Promise-keeping Norms and Renegotiation Behavior
(with Erin Krupka and Ming Jiang) (2017)
Abstract: The desire to uphold promise-keeping norms greases the wheels of interaction by creating trust. Norms establish a set of mutual expectations which parties rely on to interact in the presence of uncertainty and renegotiation. We present a model of social norm compliance in a risky trust game. We establish a set of assumptions about the norm that characterize how promises affect the norm to fulfill an agreement, how the norm is changed once unforseen contingencies are resolved and is changed if a renegotiation request is accepted or rejected. Using these assumptions, the model makes predictions about behavior patterns in the risky trust game. We conduct an experiment to test predictions both of the behavioral patterns and the assumptions of the model. We show that behavior is consistent with the norms model and that our assumptions about the norms are supported. Using this model, we explain why most subjects make promises, why promises are largely fulfilled even when it is costly, how reneogtiation success or failure affects the propensity to fulfill the promise and why nearly half of subjects do not request costless renegotiation even if it is available. This work sheds light on the impact of norms to influence renegotiation and extends the promise-keeping literature. For policies written against the backdrop of strong norms, we address implications and guidelines.
The Informational and Incentive Effects of Supplier Awards
(with Ruth Beer and Hyun-Soo Ahn) (2017)
Abstract: Many firms recognize exceptional supplier performance by giving out a ``Supplier of the Year'' or ``Outstanding Supplier'' award. These awards are usually symbolic since they have no immediate monetary value for a supplier and no direct cost to a buyer. Giving these awards can be beneficial for a buyer: if the employees working for a supplier care about being rewarded, symbolic awards can incentivize a supplier to exert higher effort. On the other hand, in a market with multiple buyers and suppliers, an award may have another effect, which we denote ``competition effect''. When an award is announced to other buyers indicating that a particular supplier is good, this can intensify a competition to do business with a good supplier. We develop a theoretical model that captures a supplier's value for the award in a setting with two buyers and two suppliers. We show that the average provision of quality is higher when awards are available whether these are private (only observable to the recipient) or public (observable to everyone). In addition, public awards result in buyers paying a higher price to get a good supplier. We then test these results with a laboratory experiment.

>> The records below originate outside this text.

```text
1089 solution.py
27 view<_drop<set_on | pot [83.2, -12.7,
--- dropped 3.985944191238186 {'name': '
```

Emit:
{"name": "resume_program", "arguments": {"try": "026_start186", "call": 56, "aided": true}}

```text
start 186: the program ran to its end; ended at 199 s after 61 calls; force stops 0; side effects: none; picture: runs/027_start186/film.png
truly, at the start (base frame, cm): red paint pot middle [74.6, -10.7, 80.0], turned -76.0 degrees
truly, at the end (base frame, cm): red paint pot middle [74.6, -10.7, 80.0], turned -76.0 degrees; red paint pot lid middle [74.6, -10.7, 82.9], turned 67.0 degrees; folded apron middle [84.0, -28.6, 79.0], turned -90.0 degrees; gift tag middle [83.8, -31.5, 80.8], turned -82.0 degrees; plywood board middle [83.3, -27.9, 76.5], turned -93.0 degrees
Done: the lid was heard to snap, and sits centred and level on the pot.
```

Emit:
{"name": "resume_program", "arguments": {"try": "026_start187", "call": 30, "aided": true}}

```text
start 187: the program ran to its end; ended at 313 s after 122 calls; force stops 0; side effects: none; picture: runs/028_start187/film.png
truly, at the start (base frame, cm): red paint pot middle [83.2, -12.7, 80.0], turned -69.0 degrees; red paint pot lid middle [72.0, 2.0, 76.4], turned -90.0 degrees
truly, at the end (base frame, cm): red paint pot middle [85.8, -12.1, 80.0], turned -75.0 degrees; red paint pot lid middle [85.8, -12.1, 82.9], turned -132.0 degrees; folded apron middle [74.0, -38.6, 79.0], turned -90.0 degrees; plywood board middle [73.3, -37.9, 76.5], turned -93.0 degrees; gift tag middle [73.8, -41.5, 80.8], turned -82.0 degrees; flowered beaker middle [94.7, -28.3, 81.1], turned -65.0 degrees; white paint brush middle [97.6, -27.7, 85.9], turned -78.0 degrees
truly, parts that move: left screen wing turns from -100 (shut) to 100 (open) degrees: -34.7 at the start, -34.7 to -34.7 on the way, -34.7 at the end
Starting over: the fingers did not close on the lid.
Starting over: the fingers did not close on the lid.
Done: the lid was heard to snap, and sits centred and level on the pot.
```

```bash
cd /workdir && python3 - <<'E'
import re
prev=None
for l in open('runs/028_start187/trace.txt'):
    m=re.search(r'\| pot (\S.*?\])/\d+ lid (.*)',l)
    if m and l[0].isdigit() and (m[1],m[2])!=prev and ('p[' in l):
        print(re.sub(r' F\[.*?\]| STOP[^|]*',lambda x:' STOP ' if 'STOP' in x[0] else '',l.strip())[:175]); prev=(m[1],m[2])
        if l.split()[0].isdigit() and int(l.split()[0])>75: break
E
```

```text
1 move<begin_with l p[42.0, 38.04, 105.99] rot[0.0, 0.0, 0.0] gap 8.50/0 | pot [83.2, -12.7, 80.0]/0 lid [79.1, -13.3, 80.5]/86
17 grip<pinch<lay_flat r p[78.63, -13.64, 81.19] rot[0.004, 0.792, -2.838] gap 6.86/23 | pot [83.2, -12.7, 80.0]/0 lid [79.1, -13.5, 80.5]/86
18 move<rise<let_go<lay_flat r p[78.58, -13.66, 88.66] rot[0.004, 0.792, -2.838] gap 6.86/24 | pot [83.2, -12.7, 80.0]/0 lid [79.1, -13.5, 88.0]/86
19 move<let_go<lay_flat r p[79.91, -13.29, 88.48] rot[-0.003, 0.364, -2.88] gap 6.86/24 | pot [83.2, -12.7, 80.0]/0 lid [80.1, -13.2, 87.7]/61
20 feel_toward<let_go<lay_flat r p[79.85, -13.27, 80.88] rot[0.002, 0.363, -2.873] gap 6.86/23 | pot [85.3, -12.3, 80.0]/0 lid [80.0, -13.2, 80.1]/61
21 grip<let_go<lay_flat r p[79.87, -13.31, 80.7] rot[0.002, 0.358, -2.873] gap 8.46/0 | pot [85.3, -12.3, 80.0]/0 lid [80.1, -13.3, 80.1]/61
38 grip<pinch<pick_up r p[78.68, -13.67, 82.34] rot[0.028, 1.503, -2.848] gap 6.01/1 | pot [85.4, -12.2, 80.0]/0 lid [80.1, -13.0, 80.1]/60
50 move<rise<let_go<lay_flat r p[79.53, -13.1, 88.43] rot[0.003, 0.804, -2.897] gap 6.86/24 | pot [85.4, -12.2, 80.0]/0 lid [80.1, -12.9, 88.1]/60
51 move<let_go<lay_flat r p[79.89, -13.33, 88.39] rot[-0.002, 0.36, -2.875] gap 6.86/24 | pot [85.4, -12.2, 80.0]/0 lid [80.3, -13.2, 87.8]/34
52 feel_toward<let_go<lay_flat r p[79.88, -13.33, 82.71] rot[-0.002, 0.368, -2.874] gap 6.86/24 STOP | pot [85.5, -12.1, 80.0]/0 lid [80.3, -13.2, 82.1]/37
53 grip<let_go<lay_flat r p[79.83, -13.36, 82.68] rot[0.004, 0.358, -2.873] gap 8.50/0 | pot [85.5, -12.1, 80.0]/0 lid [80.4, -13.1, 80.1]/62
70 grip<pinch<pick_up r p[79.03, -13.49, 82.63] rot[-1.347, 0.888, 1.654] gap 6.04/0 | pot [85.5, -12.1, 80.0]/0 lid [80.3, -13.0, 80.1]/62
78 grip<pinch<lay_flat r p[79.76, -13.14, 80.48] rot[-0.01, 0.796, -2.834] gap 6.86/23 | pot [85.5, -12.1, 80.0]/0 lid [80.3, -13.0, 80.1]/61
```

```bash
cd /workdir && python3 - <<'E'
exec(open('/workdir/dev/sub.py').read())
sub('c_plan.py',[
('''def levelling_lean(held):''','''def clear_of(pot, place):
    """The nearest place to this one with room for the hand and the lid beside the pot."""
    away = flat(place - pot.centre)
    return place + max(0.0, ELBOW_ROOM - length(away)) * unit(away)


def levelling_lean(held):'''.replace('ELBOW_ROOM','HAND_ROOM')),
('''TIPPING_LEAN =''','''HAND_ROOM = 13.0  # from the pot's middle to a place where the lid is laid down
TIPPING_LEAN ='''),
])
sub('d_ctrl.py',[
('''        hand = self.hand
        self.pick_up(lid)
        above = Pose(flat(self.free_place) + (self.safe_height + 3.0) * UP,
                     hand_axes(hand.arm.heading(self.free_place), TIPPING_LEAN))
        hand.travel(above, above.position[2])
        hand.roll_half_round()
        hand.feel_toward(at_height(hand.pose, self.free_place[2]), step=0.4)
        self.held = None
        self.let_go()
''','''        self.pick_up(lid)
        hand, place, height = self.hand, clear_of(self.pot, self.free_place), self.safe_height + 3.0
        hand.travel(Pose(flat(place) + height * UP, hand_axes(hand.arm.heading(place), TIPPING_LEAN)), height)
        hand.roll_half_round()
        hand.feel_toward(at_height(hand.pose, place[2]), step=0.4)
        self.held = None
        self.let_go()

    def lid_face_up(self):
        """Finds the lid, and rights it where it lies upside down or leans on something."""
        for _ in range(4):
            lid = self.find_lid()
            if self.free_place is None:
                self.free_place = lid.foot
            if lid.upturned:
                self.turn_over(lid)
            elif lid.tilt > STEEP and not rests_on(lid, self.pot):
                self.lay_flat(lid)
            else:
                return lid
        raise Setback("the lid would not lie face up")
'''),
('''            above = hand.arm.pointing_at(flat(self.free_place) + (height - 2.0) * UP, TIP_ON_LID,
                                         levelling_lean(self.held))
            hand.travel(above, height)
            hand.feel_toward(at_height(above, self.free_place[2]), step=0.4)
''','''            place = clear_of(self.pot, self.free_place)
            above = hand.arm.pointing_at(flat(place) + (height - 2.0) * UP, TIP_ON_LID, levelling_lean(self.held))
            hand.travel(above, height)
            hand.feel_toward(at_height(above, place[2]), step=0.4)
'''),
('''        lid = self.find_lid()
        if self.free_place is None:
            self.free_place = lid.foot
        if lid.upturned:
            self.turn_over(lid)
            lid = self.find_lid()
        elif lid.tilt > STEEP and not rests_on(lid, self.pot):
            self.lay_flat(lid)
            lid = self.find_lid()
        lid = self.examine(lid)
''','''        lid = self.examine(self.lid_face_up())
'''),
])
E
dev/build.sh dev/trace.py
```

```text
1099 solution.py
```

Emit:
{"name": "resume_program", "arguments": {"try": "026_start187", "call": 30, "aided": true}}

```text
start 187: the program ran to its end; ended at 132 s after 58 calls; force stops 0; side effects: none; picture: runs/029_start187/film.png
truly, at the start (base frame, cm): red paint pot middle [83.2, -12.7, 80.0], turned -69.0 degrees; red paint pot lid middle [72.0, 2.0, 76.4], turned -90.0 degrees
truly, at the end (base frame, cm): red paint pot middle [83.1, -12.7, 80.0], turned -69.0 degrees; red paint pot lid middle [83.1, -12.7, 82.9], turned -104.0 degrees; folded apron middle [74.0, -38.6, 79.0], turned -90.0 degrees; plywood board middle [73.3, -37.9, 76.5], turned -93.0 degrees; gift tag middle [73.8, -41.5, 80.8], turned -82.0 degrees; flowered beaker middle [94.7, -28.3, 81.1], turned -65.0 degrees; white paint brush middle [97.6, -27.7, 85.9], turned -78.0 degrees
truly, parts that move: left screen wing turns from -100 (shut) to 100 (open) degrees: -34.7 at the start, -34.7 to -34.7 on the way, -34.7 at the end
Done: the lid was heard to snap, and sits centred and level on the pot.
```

Our experimental results show that private symbolic awards have incentive effects and lead to higher provision of quality and higher buyer's profits. When the awards are public this profit premium disappears. This happens for two reasons, first because buyers have to pay higher prices to get the good suppliers, and second because making the award public crowds out the intrinsic value of the award for suppliers. We also find that significant efficiency gains occur only when the award is private and the quality is public. This suggests that symbolic awards provide a noisy signal of a supplier's type and therefore fail to capture the full efficiency gain of transparent transactions.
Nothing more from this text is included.